Considering that TSLA halved its FSD subscription price in the U.S. and Canada to $99/month, and reduced the outright purchase price of the application to $8,000 from the prior 12,000, FSD miles for neural network training are likely to come in fast and furious. Additional FSD miles growth will be derived from the rapidly advancing global fleet of Teslas, which is estimated to advance from six million at the end of March to seven and a half million by YE24. This dramatic acceleration in FSD miles utilized for neural network training will intensify the development of the FSD software, in our assessment.
The opportunity for monetization of TSLA’s FSD platform goes beyond simply Teslas. Considering that the software can be integrated with original equipment manufacturer vehicles easily by deploying only FSD platform-specific cameras and inference computers, we believe there is likely to be substantial uptake of TSLA’s FSD software by vehicle manufacturers seeking to turn their product into smart cars.
In addition, TSLA has indicated that it plans to operate an autonomous taxi network once its FSD software is fully functional. The Robotaxi service will deploy TSLA’s own Robotaxi models and permit Tesla owners to add their autonomous Teslas to the service when their vehicles are not being utilized. Given that TSLA’s FSD application is based on neural net training not mapping technology, Teslas fitted with the software, can drive themselves anywhere in the world with few adjustments for local driving customs. Therefore, the addressable market for TSLA’s Robotaxi network is global. In the U.S., data demonstrates that the autonomous taxi industry could potentially derive trillions in revenues by 2030. Considering that the scope of autonomous taxi services currently operating domestically is limited owing to their reliance on expensive mapping technology, while Teslas will be equipped to drive themselves anywhere in the world, TSLA appears well positioned to dominate the Robotaxi market.
Overall, although TSLA’s alternate current and potential businesses appear appealing regarding earnings potential, it would be erroneous to conclude that TSLA’s automobile segment’s best days are behind it.
Bottom Line
With the shift of control for TSLA’s FSD platform to end-to-end neural networks, a fully functional FSD application appears more likely to turn into reality than ever before. When that reality sets in, TSLA’s vision to drive most of its earnings by monetizing its FSD platform, will come to fruition. The company’s battery storage business, and the potential Robotaxi service, and the Optimus humanoid robot will provide additional earnings backup.

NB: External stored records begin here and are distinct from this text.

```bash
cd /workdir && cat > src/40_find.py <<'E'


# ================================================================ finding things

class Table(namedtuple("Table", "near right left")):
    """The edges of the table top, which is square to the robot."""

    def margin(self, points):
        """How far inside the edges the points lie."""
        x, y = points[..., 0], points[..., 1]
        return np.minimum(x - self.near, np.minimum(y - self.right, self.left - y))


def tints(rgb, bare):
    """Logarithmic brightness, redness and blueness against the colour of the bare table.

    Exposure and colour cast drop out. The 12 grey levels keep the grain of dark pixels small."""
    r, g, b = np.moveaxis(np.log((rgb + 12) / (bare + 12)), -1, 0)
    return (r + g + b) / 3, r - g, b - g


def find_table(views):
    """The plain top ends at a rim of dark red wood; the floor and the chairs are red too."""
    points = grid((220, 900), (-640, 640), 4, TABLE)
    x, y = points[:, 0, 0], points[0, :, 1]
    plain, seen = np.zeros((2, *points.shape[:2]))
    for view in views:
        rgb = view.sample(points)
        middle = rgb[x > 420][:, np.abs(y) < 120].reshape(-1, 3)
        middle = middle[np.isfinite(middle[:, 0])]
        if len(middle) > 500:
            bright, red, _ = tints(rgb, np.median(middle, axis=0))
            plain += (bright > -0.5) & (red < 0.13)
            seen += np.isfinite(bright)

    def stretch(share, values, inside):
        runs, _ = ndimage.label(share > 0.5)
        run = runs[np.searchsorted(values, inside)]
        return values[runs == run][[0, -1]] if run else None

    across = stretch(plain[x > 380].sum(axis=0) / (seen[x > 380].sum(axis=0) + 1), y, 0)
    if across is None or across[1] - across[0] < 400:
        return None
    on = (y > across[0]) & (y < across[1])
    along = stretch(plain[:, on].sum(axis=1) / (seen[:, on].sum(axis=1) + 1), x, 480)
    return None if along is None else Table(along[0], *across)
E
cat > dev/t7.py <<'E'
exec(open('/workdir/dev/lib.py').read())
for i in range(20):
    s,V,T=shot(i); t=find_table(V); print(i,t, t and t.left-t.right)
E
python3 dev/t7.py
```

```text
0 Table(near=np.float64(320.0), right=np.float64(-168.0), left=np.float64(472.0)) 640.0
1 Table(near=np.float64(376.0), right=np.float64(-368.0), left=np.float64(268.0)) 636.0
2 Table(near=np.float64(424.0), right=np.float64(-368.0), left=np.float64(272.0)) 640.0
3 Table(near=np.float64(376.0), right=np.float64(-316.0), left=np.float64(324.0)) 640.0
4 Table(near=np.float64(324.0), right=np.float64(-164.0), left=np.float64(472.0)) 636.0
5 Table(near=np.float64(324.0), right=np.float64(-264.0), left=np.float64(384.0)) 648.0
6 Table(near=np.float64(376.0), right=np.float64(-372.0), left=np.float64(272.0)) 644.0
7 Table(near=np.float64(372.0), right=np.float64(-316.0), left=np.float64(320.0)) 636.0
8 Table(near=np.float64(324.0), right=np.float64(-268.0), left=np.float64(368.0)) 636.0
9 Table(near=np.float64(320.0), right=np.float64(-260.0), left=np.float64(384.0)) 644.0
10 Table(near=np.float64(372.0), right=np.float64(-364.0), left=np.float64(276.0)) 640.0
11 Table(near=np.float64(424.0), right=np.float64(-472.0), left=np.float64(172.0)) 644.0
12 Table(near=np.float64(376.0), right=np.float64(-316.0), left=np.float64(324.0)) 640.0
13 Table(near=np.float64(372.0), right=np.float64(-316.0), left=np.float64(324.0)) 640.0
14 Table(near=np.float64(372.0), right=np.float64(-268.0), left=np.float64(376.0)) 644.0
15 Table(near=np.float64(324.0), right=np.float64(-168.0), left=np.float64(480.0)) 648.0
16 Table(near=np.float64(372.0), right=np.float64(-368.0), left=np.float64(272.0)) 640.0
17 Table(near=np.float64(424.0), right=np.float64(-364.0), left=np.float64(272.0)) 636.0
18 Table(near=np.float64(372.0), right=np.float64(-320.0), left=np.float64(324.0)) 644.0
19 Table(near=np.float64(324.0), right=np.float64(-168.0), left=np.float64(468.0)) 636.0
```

Nevertheless, considering that TSLA’s long-term earnings strategy is dependent on its FSD system, investors with a considerable time horizon, that are skeptical that the firm will solve FSD should not purchase TSLA shares. For all others, TSLA appears to be a low-risk high-growth asset likely to generate asymmetrical returns over the long term. At current levels, Tesla, Inc.’s shares are a steal. Buy, Buy, Buy.